HONOLULU, HAWAI‘I – In response to new evidence, Federal Judge Helen Gillmor has ordered that the City and County of Honolulu (“City”) must stop “immediately dispos[ing] of any property” under the Sidewalk Nuisance and Stored Property Ordinances (“Ordinances”). The only exceptions are for hazardous and perishable items. Although the City had previously told the Court that it was only collecting trash and that it was not destroying private property, the new evidence showed otherwise, and the City agreed to this new order restricting its activities.
ACLU Legal Director Dan Gluck said: “This Order gives the Plaintiffs in our lawsuit significant relief, and substantially changes what the City has been doing during its sweeps of homeless encampments. Effective immediately, the City must stop destroying homeless individuals’ property, unless the City documents specific reasons why an item is too hazardous or dangerous to store. The City must also give us prior notice of any future sweeps, and must video the sweeps and provide those videos to us; we will be monitoring the sweeps and will report any violations of the Order to the Court. If the City continues to conduct itself like it did in Kaka’ako in the last two months, it is subject to being held in contempt of Court.”
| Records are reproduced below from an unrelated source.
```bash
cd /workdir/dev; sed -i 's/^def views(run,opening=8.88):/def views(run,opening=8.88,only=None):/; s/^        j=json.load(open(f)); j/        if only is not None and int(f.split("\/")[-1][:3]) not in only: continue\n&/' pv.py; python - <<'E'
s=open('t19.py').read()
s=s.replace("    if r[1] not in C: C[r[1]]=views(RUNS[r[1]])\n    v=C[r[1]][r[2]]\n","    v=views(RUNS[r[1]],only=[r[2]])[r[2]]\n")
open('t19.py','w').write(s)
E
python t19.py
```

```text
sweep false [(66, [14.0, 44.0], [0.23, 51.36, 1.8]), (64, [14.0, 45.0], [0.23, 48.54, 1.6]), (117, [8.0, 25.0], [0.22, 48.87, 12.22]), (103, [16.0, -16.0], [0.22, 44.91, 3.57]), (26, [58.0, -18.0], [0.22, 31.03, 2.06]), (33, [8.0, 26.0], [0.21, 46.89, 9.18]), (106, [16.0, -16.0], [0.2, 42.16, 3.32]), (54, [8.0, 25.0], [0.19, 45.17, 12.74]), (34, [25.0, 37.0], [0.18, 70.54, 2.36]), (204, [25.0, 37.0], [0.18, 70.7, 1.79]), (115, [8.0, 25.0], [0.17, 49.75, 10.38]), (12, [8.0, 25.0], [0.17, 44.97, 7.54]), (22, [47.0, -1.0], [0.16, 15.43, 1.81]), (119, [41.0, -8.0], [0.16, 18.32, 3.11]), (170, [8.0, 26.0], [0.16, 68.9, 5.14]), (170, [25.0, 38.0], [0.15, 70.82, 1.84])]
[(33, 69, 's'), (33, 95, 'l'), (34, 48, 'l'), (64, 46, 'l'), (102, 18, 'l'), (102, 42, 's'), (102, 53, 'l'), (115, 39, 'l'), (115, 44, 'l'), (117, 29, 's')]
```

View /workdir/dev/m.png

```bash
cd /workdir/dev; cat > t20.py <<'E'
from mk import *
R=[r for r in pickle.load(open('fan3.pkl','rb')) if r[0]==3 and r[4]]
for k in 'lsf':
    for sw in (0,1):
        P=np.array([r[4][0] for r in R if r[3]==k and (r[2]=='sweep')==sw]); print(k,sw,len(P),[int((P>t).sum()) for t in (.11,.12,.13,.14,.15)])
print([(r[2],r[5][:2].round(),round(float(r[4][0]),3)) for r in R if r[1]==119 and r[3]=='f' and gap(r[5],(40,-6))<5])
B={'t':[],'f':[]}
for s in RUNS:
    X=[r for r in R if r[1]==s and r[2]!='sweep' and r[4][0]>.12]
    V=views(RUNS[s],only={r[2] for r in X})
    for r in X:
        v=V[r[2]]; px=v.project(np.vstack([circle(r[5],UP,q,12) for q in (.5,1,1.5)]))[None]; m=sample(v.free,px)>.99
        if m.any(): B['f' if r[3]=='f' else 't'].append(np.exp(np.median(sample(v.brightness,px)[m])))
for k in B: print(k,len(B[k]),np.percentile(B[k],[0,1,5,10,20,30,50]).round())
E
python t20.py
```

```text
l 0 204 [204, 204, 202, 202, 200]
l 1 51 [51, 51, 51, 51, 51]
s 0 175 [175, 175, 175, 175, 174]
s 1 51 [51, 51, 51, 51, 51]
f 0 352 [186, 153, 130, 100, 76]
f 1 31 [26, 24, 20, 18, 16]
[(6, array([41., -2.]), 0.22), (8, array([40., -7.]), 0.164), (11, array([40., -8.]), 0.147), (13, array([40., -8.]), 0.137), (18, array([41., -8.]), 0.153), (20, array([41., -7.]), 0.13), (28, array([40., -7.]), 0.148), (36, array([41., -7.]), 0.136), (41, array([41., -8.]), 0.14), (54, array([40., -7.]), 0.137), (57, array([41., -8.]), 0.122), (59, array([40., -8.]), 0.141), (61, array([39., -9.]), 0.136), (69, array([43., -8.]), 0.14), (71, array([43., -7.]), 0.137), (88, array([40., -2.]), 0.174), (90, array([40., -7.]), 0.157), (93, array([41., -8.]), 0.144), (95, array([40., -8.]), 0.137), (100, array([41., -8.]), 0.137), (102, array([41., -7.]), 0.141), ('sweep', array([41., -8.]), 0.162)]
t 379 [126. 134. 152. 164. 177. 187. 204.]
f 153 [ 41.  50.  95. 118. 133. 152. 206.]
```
The Order requires the City, effective immediately, to:
- Tag and store all property not posing a public health or safety risk, and to cease throwing property into trash compactors.
- Post notices of sweeps and removal/recovery instructions for owners not present, and to cease destroying items without notice or recourse.
- Give property owners a chance to collect personal items after a sweep is underway, instead of threatening them with immediate arrest.
- Ease the previously onerous process for waivers of storage fees.
- Document with video when the City decides that property poses a public health or safety risk and cannot be stored.
During sweeps of Kaka’ako homeless persons, the City seized and disposed of over 134,000 pounds of property while storing for retrieval only 8 small containers of property. The City has admitted that it has allocated only about 1,000 square feet of space to store all property taken under the Ordinances – clearly insufficient for the personal possessions of the hundreds of persons and families displaced by sweeps.
Kristin Holland, Of Counsel with Alston Hunt Floyd & Ing said: “We are glad that this agreement will require the City to follow the law while the case moves forward and as Hawaii’s lawmakers find ways to meaningfully address the crisis of homelessness. This case is not about people’s ‘right’ to live on sidewalks and no one is seeking to force the City to store trash or hazardous goods – there is no such right or obligation. It is about illegally taking and destroying personal possessions, the constitutional right of everyone to reclaim property seized by the government, and the right to challenge that seizure. These rights apply to everyone equally, rich or poor.”